Life

This Kinsey Scale For Asexual People Still Sucks

Oh boy. People really do not want to let go of the Kinsey scale. But it's time, you guys. It's really, really time. The latest foray into using it in the name of bad science involves a re-imagining of the scale, originally developed by Alfred Kinsey & Co. in the late 1940s to measure sexual orientation on a scale from 0 to 6, with 0 being exclusively heterosexual and 6 being exclusively homosexual. This re-imagining, called the Purple-Red Scale of Human Attraction, attempts to take expressions of asexuality into account, and apply them to Kinsey's scale. At face value, that sounds great! The Kinsey scale has widely been critiqued for leaving out folks of asexual orientation, and the person who developed the Purple-Red Scale is inclusive of aromantic asexuals, as well as romantic asexuals, plus folks who experience tertiary sexuality, and secondary sexuality. Folks who experience sexual desire are represented by the attraction types "primary sexuality" and "hyper sexuality." A breakdown of what those identities mean, if you need a refresher, and their placement on the Purple-Red Scale follows:

"A (Aromantic Asexuality): Experiences no attraction, besides friendship and/or aesthetic attraction.B (Romantic Asexuality): Not interested in sexual relations whatsoever, but open to romance, touch, or bonds stronger than friendship.C (Tertiary Sexuality): Experiences no sexual attraction, but willing to do it for other reasons, such as children, pleasing their partners, etc.D (Secondary Sexuality): May develop lustful feelings over the course of a relationship, but not at first.E (Primary Sexuality): Sexual desire is established from the get-go, even if it is not acted upon. However, other components (such as companionship) are essential to these individuals.F (Hyper Sexuality): Sex is the be-all-end-all purpose of any relationship. Everything else is just a consolation prize or means to an end."

So nuanced! So inclusive!

So the way you're identified on the Purple-Red Scale is with the letter that corresponds to your attraction type, plus the Kinsey scale number from 0-6 that describes your sexual orientation. If you identify as a homoflexible, romantic asexual, then you would be a B5. If you identify as an exclusively straight, hypersexual person, then you would be an F0. Except there's still one giant problem with the Kinsey scale that not even this admirable attempt at updating it tackles: gender isn't binary.

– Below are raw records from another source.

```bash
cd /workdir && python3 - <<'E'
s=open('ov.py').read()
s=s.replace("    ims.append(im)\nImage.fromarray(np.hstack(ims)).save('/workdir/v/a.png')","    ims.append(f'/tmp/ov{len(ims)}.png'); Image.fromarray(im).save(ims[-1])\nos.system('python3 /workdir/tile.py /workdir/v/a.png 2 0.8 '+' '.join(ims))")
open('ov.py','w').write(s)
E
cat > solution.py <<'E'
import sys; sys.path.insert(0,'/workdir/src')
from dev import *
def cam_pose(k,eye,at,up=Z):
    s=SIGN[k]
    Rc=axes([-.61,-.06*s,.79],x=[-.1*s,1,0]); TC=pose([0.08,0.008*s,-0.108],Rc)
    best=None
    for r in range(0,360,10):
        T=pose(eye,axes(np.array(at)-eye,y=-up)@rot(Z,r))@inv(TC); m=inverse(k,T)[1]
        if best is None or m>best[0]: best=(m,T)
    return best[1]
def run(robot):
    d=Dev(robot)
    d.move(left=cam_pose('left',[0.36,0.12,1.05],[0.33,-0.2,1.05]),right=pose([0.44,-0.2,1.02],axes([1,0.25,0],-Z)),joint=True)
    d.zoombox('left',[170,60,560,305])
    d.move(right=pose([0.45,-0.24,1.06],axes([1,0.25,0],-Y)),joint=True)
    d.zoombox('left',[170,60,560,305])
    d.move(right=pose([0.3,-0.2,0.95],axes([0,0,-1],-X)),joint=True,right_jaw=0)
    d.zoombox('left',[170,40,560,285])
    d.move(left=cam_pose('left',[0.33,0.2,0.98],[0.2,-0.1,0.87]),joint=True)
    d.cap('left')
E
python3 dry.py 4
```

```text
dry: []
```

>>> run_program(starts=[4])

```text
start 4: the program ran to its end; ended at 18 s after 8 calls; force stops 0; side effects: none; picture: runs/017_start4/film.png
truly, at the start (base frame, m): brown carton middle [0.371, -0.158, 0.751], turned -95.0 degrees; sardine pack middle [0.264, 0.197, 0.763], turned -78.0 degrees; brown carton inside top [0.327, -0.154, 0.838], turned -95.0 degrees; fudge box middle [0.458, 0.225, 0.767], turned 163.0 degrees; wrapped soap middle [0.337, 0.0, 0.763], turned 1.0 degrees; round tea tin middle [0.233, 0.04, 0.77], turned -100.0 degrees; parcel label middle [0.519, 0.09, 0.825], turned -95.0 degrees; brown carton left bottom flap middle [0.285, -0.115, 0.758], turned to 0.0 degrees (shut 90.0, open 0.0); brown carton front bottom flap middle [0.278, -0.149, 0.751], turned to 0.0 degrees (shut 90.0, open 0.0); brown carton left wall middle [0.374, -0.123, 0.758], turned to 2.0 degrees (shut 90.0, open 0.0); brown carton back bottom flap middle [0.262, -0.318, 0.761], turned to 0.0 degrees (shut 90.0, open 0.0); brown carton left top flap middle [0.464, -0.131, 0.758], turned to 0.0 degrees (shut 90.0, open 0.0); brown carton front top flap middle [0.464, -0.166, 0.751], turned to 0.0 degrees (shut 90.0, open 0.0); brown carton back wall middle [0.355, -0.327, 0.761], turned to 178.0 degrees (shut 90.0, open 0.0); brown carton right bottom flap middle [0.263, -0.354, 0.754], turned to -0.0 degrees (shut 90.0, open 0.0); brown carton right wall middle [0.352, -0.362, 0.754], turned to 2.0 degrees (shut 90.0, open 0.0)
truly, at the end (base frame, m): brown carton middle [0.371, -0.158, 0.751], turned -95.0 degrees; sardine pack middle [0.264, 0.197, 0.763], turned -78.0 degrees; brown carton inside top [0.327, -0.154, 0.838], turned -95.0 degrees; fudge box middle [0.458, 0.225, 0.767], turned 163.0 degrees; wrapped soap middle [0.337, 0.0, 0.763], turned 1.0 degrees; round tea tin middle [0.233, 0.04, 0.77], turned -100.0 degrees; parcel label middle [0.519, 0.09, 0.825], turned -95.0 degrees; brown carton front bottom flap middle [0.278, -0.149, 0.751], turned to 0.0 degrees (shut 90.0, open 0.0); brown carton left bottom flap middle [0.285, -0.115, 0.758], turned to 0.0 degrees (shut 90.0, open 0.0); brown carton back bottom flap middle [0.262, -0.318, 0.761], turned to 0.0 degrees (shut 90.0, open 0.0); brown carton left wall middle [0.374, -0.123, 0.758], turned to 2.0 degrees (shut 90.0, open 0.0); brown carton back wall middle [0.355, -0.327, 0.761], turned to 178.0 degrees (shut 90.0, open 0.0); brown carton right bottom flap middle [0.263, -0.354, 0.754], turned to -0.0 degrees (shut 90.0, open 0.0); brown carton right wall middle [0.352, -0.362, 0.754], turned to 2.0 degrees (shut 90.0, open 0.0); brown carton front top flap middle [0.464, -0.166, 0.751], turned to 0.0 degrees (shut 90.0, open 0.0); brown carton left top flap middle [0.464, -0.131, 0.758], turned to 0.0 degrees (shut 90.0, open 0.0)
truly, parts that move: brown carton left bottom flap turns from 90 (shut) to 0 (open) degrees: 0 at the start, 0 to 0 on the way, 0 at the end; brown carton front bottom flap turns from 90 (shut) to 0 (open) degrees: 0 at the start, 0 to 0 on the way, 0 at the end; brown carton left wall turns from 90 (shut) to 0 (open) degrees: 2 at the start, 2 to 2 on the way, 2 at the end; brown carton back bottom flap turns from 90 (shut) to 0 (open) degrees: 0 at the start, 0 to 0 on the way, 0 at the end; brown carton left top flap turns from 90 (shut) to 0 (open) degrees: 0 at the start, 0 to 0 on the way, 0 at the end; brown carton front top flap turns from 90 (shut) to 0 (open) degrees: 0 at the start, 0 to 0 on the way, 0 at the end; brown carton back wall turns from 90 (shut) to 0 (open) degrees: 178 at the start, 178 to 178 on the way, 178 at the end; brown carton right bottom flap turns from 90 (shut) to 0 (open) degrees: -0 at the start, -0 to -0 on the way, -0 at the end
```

At the risk of repeating myself, I'm going to quote myself from the last time a sex study using the Kinsey scale forced me to address this:

"The Kinsey scale is predicated on the outdated notion that gender is binary. Your only options are to choose whether you are attracted to people assigned the sex you were assigned at birth or people assigned the opposite sex, which isn't how gender works, and thus isn't how we describe sexual orientation anymore. The Kinsey scale assumes a cisgender experience of both the person self-reporting, and the gender to whom they are attracted. The reality behind sexual fluidity is that fluid people find themselves attracted to masculinity, femininity, and/or androgyny, not simply 'men,' 'women,' and/or 'both.' Sometimes the packaging of 'biological sex' matters in the attraction, but most of the time, it doesn't. The Kinsey scale, however, only works in terms of 'same or opposite sex.'"

As the way people define their gender identity grows more complex, so, too, will the way people define their sexual orientation. It's impossible to measure attraction to a gender identity on a binary scale, even with the extra accounting of asexual identities.

To paraphrase my close personal friend Regina George in this matter: "Stop trying to make the Kinsey Scale happen. It's not going to happen.